甘えさせるのと甘やかすのは違います
愛犬のしつけと子供のしつけは、よく似ています。まずお互いの間に愛情と信頼の絆を築くことが前提になるため、密なスキンシップを図り、しっかりと甘えさせることが大切です。その上で、「してほしくないこと」と「してほしいこと」を教えていくのです。
しかし相手が愛犬となると、ついつい甘やかしてしまうという飼い主さんも少なくないようです。子どもの場合は自立させるのが親の責任ですが、愛犬は終生飼い主さんが面倒をみなければならないためかもしれません。
また、しつけは「褒めることが大切」だと聞き、言葉が通じない愛犬に対してどう接して良いか分からず、何をしても認めてしまうのかもしれません。しかし、このような接し方はしつけにはならず、ただ甘やかしているだけに過ぎません。
愛犬に「してほしくないこと」や「してほしいこと」を教えられないということは、人間社会の中で暮らすための能力を与えないということです。そうなると飼い主さんの手には負えなくなり、愛犬に不幸な末路をたどらせてしまうことになるかもしれません。

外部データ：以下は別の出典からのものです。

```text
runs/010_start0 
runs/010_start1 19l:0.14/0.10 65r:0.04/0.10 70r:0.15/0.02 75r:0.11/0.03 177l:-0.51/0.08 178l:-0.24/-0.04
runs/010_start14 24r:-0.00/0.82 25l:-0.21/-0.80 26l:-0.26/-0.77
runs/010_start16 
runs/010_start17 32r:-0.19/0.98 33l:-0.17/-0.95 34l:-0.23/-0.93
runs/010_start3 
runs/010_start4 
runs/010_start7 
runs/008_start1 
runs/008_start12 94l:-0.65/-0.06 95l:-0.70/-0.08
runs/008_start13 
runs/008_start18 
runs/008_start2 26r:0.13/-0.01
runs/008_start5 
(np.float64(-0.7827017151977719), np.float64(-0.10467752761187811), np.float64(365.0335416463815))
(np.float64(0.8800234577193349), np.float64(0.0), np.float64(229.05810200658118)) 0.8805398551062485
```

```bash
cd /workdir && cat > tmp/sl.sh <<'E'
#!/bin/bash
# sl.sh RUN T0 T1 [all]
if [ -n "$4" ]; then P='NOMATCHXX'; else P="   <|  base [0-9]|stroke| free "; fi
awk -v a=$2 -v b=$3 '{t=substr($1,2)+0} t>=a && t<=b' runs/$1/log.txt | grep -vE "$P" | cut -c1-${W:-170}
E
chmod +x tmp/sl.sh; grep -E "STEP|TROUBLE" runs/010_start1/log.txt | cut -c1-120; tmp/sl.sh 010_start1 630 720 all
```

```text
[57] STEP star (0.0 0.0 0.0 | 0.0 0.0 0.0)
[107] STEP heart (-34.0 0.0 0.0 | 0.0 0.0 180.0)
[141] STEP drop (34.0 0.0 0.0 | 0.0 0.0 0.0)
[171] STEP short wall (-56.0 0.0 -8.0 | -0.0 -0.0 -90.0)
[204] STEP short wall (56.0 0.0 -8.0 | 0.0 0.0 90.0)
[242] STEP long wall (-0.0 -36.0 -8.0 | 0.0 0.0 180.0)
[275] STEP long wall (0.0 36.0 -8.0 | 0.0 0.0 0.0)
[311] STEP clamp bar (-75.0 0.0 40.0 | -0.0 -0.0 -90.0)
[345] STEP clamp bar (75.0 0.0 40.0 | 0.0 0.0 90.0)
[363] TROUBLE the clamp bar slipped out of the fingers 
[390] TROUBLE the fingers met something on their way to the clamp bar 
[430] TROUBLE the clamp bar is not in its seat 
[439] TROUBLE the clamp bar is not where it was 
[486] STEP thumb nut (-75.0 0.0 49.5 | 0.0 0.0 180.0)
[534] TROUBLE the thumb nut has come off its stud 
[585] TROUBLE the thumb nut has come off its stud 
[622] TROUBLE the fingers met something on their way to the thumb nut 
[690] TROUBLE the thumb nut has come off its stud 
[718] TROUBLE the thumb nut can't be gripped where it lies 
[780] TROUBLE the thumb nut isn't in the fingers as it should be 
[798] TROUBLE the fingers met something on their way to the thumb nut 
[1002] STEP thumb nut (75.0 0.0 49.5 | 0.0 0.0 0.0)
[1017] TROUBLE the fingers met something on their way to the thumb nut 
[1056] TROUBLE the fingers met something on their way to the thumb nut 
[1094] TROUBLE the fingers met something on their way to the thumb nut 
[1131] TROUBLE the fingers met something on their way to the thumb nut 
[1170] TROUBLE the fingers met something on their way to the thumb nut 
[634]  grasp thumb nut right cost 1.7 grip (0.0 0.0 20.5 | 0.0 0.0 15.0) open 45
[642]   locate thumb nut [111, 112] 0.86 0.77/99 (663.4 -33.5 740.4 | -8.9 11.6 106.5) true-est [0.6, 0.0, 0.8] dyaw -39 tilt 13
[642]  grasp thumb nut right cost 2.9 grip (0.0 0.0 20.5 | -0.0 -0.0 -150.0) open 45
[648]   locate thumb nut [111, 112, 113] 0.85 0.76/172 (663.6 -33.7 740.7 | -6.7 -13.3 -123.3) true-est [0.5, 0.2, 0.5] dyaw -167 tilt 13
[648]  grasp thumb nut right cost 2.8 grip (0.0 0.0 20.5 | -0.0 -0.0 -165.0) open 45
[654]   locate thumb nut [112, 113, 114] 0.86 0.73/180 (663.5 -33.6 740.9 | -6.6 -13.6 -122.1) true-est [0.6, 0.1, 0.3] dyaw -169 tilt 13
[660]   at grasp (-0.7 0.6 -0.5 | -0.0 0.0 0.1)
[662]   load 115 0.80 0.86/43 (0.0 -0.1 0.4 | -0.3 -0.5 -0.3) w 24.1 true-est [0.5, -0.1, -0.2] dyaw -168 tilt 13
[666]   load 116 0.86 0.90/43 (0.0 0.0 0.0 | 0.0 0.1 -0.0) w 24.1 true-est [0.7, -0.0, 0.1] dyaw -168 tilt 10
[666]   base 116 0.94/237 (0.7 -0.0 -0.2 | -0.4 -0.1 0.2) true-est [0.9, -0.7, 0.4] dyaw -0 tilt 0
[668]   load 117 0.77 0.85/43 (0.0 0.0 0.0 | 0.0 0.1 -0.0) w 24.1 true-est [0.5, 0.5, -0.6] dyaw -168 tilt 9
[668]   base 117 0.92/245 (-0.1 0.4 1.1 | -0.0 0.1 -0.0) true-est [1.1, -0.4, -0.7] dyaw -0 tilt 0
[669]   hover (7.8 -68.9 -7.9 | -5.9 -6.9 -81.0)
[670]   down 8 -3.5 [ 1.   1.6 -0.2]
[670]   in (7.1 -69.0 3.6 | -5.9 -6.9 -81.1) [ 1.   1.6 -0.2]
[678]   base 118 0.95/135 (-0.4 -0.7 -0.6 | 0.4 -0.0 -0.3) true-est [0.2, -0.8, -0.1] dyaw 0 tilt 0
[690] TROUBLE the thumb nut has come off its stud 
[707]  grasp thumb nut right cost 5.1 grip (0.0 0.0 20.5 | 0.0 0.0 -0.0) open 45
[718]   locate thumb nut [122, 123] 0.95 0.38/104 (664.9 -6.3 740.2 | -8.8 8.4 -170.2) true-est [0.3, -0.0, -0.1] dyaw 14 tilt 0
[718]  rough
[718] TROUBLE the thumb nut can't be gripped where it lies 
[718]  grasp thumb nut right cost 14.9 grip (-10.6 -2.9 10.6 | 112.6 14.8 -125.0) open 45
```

そこで今回は、愛犬を不幸にしてしまうNGな甘やかしについて例を挙げて紹介し、しつけの大切さについて考えてみたいと思います。
愛犬を不幸にするNGな甘やかし
1.欲しがるものを欲しがるままに食べさせる
犬はとても賢い動物で、自分の要求を飼い主さんに叶えてもらうためにはどうすればよいのかを、自発的に学習します。そして多くの犬がその力を発揮させるシーンが、ご飯やおやつのおねだりです。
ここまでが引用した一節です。